Incineration is one of the most expensive ways to generate electricity, costing four times as much per unit of energy as solar or onshore wind, twice as much as natural gas, and 25% more than coal.((Moon, D. (2021). The High Cost of Waste Incineration. Global Alliance for Incinerator Alternatives. www.doi.org/10.46556/RPKY2826)) It’s also highly inefficient. After taking the embedded energy in incinerated waste into account, analysis shows that WTE actually wastes more energy than it produces.((Morris, J. (2005). Comparative LCAs for curbside recycling versus either landfilling or incineration with energy recovery (12 pp). The International Journal of Life Cycle Assessment, 10(4), 273-284. https://doi.org/10.1065/lca2004.09.180.10)) High costs and inefficiencies often lead to WTE facility closures, and can end up costing municipalities that use WTE considerable amounts to decommission and find waste management alternatives. Since 2000, 31 municipal solid waste incinerators in the US have closed, largely due to insufficient revenue to cover costs, and in some cases, cities have even been driven to bankruptcy by failed WTE projects.((The New School Tishman Environment and Design Center (2019). U.S. Solid Waste Incinerators: An Industry in Decline. https://grist.org/wp-content/uploads/2020/07/1ad71-cr_gaiareportfinal_05.21.pdf))((Tavernise, S. (2011, October 12). City Council in Harrisburg Files Petition of Bankruptcy.  The New York Times. https://www.nytimes.com/2011/10/13/us/harrisburg-pennsylvania-files-for-bankruptcy.html )) In turn, these costs are assumed by the public through taxes and high garbage bills, further burdening the low-income communities that are often exposed to facility emissions as discussed above.
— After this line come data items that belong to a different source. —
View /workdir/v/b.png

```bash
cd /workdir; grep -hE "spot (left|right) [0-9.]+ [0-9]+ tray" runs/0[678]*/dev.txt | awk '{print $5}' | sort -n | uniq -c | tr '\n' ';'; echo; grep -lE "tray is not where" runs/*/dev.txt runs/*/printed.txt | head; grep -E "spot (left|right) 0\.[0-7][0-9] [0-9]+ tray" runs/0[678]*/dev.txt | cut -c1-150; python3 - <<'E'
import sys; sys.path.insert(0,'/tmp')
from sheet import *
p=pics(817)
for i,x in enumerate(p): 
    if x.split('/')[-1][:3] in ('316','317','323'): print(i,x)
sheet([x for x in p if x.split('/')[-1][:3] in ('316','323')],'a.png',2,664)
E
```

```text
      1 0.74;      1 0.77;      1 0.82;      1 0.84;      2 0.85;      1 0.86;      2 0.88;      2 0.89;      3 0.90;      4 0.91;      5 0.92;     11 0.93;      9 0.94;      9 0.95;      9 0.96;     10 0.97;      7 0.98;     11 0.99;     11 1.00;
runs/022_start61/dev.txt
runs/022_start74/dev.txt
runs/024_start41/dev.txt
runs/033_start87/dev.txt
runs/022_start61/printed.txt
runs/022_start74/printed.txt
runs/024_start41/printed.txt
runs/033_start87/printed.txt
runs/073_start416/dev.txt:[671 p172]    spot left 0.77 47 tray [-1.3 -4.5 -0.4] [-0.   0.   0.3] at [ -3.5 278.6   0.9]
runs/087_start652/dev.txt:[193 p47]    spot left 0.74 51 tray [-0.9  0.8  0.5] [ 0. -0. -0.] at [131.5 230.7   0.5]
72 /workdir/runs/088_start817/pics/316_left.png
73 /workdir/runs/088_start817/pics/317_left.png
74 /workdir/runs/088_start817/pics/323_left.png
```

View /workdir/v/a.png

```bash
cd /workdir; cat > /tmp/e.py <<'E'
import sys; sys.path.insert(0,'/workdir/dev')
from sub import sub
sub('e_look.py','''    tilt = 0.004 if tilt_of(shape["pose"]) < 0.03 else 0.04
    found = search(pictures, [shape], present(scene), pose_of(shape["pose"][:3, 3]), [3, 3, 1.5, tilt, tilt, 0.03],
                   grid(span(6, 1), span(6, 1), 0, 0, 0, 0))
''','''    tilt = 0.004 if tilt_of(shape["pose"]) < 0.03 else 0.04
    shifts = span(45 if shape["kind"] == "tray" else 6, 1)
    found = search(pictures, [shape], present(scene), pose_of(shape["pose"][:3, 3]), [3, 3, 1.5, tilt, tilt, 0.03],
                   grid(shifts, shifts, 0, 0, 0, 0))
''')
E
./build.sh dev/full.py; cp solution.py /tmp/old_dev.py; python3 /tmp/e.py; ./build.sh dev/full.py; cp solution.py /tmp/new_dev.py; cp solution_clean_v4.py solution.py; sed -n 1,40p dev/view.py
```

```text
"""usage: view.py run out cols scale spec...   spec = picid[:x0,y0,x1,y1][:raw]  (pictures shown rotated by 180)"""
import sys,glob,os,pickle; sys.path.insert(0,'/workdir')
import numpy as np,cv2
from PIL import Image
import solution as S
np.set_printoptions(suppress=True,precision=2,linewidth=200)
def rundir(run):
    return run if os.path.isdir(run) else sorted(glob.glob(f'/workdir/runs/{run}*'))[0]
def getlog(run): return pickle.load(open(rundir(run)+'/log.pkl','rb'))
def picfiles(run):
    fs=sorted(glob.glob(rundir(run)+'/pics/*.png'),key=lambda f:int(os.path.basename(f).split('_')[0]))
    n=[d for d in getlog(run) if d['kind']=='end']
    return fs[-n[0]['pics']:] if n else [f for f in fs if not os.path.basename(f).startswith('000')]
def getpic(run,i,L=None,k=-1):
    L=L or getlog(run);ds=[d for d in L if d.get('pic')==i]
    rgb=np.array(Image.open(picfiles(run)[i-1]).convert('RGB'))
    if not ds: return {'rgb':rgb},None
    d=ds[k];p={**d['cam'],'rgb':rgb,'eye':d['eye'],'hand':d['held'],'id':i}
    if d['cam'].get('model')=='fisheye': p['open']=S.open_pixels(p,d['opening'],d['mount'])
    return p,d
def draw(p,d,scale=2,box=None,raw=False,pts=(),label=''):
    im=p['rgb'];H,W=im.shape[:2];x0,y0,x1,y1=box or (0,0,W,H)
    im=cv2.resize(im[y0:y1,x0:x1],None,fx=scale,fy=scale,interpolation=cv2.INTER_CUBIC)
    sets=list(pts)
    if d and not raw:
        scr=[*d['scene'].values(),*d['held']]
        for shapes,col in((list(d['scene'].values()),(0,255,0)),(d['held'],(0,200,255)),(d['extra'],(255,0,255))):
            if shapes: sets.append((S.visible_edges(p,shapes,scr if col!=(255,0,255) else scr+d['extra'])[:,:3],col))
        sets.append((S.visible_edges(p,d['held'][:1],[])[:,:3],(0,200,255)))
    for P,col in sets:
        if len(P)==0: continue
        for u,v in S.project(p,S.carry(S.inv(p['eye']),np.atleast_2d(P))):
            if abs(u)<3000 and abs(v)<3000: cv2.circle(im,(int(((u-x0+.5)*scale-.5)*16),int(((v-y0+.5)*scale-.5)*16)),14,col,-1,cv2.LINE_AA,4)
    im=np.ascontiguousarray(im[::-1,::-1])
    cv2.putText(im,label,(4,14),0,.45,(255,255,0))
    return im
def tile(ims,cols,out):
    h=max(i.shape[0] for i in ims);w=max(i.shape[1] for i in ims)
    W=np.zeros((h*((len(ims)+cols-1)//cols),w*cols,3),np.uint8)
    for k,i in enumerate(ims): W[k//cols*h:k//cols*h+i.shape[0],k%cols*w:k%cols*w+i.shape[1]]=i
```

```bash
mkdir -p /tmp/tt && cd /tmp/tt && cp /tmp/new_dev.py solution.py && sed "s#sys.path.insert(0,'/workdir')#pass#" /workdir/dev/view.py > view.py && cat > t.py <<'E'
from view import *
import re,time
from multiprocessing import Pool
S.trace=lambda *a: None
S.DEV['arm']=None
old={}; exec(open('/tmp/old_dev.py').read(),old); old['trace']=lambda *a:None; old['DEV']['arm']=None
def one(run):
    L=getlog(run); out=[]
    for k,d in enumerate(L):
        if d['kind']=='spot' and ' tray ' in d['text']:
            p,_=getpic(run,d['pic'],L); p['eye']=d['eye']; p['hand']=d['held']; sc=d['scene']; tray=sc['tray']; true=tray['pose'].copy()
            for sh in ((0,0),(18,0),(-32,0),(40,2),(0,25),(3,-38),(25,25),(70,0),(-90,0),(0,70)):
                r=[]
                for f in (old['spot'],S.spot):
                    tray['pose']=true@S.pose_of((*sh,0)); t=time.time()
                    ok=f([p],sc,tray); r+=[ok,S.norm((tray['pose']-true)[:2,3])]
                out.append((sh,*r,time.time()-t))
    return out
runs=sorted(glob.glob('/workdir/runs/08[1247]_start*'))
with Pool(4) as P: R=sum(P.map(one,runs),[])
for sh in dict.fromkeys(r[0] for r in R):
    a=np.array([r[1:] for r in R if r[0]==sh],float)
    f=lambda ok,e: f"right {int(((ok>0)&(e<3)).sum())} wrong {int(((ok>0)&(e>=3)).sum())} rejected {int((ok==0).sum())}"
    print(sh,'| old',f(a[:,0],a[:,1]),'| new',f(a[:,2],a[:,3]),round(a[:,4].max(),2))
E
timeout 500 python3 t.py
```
All in all, incineration’s environmental and health impacts create new problems for plastic waste management while failing to compete economically with other, less carbon-intensive waste management strategies or energy generation technologies. These factors, coupled with the technology’s reliance on plastic waste make it a poor tool for tackling the plastics crisis.